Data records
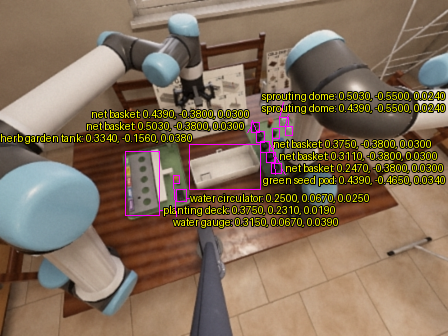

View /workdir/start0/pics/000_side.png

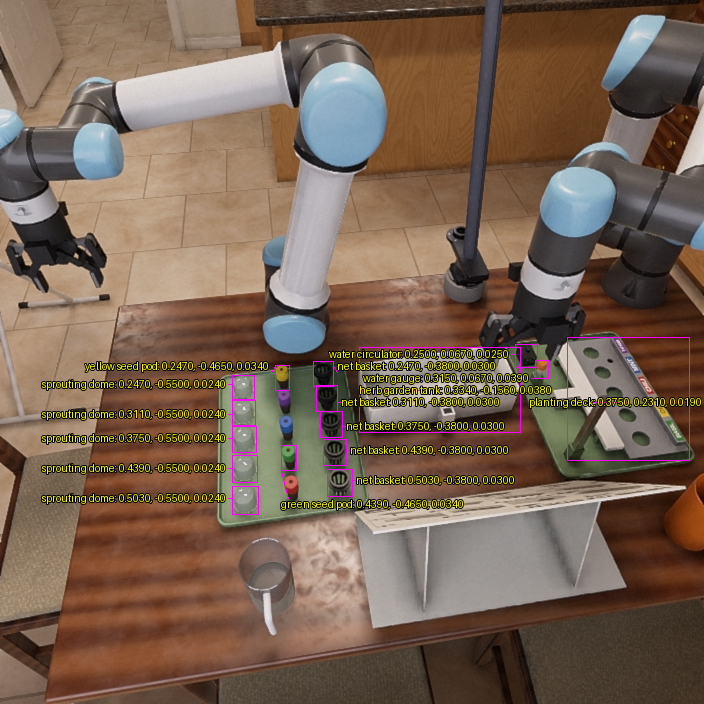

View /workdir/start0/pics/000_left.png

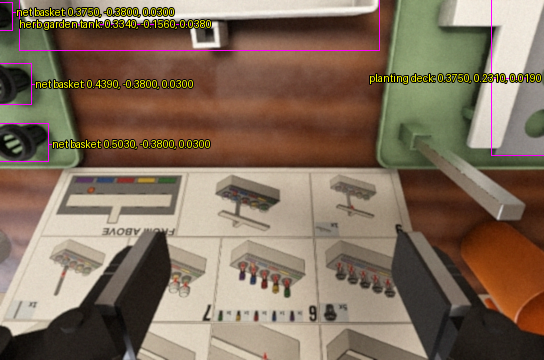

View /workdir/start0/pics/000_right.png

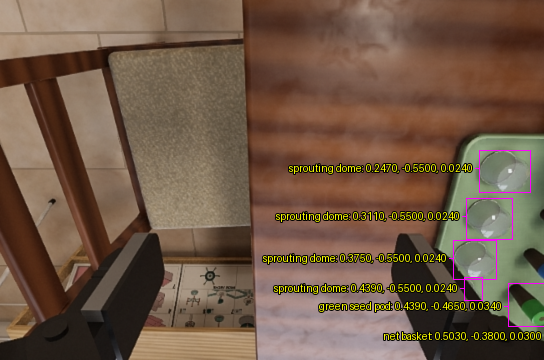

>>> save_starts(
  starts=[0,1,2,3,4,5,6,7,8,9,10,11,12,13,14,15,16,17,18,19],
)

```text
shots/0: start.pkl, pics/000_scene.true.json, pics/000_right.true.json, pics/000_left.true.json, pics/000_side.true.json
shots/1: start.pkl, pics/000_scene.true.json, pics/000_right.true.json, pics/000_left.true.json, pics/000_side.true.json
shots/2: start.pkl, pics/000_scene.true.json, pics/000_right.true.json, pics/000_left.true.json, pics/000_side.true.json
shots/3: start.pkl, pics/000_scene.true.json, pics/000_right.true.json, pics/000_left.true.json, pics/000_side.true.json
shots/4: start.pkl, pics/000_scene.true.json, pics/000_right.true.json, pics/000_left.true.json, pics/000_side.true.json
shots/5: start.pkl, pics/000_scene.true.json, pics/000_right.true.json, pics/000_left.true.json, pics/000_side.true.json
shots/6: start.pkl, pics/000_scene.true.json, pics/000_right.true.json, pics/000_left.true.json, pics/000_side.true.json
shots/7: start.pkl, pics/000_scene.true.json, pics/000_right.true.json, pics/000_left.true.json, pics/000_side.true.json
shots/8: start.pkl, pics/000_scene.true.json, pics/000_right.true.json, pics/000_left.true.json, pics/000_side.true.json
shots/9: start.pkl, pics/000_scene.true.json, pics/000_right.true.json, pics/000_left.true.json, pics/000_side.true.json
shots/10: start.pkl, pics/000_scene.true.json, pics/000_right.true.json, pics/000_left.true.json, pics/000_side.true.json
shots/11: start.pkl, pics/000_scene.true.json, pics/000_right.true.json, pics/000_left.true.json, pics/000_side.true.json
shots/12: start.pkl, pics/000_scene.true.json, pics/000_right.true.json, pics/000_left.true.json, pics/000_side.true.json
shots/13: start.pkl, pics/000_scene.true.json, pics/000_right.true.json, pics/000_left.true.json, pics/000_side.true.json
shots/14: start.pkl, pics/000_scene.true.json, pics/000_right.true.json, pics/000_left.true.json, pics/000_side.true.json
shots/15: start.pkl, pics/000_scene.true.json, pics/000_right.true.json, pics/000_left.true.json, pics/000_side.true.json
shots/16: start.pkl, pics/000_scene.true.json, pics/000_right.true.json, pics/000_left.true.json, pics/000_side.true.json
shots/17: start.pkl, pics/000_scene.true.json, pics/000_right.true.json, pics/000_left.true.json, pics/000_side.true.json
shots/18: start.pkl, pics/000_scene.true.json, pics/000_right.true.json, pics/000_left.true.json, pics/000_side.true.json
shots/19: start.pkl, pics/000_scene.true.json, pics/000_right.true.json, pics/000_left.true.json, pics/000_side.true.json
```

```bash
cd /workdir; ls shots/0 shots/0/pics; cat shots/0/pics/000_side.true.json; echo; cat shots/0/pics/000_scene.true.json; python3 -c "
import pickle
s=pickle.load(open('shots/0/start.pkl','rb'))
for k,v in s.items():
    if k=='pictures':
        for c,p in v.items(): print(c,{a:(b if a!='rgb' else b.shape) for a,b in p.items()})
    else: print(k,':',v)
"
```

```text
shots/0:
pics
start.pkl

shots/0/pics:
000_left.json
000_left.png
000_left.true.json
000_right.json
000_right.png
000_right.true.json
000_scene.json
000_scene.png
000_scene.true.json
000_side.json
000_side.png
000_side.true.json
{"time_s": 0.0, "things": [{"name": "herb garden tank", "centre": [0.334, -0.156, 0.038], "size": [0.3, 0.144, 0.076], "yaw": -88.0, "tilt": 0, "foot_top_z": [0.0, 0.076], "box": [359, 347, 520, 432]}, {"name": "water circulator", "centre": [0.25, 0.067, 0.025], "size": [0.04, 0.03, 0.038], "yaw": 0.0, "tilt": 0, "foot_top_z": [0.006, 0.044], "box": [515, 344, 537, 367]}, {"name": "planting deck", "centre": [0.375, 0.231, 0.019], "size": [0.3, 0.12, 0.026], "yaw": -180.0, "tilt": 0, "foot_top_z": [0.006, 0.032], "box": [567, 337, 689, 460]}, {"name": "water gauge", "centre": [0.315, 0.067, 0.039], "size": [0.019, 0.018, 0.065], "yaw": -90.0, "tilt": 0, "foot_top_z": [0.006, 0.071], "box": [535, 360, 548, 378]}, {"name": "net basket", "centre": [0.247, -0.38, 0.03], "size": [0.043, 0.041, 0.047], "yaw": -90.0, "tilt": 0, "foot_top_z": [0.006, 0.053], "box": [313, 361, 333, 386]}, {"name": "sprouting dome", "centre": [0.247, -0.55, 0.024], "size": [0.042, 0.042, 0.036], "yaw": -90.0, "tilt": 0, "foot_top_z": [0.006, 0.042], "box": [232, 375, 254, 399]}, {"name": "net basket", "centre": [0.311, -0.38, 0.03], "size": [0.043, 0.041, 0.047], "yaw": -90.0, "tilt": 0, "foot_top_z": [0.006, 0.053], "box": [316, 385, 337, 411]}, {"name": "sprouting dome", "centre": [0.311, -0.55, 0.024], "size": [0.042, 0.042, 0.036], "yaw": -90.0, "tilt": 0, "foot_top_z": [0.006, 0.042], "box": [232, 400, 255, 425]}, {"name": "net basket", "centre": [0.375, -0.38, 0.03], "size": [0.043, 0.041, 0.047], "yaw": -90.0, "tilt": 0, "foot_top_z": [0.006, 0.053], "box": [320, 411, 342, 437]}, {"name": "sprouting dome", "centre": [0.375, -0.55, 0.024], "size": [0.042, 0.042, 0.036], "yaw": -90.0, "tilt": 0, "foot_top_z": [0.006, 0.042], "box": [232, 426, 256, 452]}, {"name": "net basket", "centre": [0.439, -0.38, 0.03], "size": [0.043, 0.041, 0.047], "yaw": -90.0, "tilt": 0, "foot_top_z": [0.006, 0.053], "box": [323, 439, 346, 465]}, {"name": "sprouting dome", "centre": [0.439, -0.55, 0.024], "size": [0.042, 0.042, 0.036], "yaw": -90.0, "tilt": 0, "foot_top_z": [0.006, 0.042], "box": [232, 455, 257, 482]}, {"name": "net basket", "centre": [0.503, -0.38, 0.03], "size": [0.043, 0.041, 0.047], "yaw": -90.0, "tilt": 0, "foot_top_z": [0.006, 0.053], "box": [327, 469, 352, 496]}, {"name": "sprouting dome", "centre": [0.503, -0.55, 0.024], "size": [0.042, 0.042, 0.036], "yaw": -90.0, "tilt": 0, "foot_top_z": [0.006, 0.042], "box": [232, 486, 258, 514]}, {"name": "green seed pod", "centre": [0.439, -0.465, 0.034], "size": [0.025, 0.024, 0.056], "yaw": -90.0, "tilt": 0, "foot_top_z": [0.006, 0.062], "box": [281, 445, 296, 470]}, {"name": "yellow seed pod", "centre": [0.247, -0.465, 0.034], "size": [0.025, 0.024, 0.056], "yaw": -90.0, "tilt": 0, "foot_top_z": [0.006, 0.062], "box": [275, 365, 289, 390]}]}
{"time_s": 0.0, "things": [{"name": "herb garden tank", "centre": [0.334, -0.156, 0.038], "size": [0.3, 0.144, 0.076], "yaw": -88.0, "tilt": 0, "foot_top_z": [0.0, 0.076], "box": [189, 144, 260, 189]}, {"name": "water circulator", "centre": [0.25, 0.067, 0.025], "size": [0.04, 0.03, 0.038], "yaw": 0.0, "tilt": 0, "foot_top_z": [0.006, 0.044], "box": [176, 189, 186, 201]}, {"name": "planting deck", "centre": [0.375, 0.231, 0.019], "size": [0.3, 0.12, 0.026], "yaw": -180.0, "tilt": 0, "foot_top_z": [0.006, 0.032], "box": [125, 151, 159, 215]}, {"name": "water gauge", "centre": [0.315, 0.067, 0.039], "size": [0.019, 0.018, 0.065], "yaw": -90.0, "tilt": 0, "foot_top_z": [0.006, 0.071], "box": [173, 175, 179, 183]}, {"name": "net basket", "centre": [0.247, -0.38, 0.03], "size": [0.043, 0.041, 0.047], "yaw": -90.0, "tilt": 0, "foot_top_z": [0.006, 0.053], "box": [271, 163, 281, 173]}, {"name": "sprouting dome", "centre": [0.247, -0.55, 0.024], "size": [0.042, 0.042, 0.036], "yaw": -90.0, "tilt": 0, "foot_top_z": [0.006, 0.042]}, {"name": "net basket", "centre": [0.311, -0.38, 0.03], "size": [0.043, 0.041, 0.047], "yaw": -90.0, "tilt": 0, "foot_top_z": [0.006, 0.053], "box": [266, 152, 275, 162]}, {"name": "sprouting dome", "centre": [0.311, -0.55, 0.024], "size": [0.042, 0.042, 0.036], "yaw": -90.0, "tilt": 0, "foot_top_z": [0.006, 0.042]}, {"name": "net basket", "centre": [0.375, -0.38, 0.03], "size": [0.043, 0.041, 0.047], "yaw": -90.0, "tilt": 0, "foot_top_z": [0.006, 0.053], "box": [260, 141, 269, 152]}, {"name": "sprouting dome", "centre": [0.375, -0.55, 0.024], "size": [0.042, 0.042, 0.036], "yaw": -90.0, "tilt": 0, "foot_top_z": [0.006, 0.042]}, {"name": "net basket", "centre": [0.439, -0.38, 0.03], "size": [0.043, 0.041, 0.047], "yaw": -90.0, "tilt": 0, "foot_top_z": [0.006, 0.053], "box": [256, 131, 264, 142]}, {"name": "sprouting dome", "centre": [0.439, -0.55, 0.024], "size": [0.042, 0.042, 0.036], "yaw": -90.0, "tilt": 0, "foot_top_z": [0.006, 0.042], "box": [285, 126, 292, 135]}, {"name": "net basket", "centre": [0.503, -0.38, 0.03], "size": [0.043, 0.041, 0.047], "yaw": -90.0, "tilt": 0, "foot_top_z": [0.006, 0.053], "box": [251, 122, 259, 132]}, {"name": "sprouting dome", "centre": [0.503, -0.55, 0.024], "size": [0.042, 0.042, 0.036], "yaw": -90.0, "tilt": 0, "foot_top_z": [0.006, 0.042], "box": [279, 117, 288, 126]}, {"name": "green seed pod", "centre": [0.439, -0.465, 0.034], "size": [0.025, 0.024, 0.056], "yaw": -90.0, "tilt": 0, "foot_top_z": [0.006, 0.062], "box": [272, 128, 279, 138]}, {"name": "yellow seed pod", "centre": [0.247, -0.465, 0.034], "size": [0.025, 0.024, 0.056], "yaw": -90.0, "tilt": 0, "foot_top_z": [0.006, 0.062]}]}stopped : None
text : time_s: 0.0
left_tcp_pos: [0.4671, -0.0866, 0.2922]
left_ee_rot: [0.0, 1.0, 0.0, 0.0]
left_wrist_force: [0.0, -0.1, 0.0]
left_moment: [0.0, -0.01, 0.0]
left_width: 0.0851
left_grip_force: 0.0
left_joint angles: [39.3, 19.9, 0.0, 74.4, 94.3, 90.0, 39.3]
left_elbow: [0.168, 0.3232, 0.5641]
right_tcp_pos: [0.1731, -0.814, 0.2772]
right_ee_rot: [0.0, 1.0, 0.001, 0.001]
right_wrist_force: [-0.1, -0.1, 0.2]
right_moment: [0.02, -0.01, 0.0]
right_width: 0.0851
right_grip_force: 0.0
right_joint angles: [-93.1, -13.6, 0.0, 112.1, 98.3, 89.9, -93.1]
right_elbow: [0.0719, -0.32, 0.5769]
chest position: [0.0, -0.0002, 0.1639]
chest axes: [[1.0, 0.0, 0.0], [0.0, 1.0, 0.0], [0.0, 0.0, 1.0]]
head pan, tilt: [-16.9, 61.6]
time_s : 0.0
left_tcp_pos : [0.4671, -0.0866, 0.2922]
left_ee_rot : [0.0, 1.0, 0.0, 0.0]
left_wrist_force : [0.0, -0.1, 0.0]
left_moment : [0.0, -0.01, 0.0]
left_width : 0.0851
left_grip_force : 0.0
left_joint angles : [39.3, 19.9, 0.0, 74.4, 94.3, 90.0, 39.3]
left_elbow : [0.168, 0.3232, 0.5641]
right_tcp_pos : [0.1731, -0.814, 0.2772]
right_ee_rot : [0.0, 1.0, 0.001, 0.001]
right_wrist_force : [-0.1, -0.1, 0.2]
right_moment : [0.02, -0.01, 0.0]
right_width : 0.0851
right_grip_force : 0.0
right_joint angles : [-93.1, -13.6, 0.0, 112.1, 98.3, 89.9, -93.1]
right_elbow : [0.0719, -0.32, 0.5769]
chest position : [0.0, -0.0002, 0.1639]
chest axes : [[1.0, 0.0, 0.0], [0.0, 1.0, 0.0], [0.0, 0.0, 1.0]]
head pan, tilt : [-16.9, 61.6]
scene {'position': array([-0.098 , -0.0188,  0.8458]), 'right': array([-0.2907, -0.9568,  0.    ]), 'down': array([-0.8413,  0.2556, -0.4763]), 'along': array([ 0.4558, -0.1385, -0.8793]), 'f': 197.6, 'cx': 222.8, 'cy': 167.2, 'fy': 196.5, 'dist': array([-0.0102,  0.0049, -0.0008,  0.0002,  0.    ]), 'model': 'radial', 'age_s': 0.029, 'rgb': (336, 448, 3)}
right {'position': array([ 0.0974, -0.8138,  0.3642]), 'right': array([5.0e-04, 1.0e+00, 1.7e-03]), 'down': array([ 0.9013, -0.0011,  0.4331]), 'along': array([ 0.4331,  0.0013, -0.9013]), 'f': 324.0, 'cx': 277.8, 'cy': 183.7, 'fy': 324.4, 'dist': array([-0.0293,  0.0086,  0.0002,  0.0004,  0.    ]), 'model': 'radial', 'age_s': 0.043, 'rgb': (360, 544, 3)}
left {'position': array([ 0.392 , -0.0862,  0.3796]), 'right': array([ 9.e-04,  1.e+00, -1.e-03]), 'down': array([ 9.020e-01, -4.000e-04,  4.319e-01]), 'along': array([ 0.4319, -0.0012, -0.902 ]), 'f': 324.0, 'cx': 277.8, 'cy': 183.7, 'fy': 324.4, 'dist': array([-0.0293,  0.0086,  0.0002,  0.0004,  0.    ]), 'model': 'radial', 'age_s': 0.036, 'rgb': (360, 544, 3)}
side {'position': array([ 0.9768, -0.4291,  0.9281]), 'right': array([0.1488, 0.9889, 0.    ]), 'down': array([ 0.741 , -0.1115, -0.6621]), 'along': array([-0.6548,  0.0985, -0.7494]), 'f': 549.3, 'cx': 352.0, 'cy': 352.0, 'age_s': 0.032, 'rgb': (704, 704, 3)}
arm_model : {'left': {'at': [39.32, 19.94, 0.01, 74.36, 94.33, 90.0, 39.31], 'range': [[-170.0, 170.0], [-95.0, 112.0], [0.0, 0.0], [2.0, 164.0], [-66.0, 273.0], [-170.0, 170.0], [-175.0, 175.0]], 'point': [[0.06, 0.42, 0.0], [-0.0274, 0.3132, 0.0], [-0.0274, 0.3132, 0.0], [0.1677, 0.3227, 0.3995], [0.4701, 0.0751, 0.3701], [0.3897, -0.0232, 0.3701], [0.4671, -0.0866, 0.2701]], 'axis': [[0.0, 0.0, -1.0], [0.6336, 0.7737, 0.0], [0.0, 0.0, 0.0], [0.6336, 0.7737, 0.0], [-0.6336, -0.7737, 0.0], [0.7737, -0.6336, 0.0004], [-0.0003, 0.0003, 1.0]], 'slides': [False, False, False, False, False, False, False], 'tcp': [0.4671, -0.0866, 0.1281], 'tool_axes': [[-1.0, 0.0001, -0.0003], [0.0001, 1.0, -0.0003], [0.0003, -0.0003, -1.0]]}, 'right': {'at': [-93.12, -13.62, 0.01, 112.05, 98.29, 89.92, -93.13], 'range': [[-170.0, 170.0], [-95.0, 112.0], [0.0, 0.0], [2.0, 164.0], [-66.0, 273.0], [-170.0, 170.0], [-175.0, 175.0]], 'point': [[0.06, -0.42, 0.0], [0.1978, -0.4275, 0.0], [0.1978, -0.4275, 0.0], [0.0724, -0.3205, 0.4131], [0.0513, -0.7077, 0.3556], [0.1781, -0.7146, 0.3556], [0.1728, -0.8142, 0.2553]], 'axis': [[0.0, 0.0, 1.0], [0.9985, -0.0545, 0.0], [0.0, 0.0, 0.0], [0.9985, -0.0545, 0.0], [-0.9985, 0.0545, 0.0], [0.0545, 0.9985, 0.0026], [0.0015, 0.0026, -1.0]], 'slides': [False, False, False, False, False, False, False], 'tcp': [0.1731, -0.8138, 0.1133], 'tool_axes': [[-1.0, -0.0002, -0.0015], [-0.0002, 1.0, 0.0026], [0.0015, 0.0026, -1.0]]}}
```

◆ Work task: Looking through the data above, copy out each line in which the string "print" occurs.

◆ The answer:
        for c,p in v.items(): print(c,{a:(b if a!='rgb' else b.shape) for a,b in p.items()})
    else: print(k,':',v)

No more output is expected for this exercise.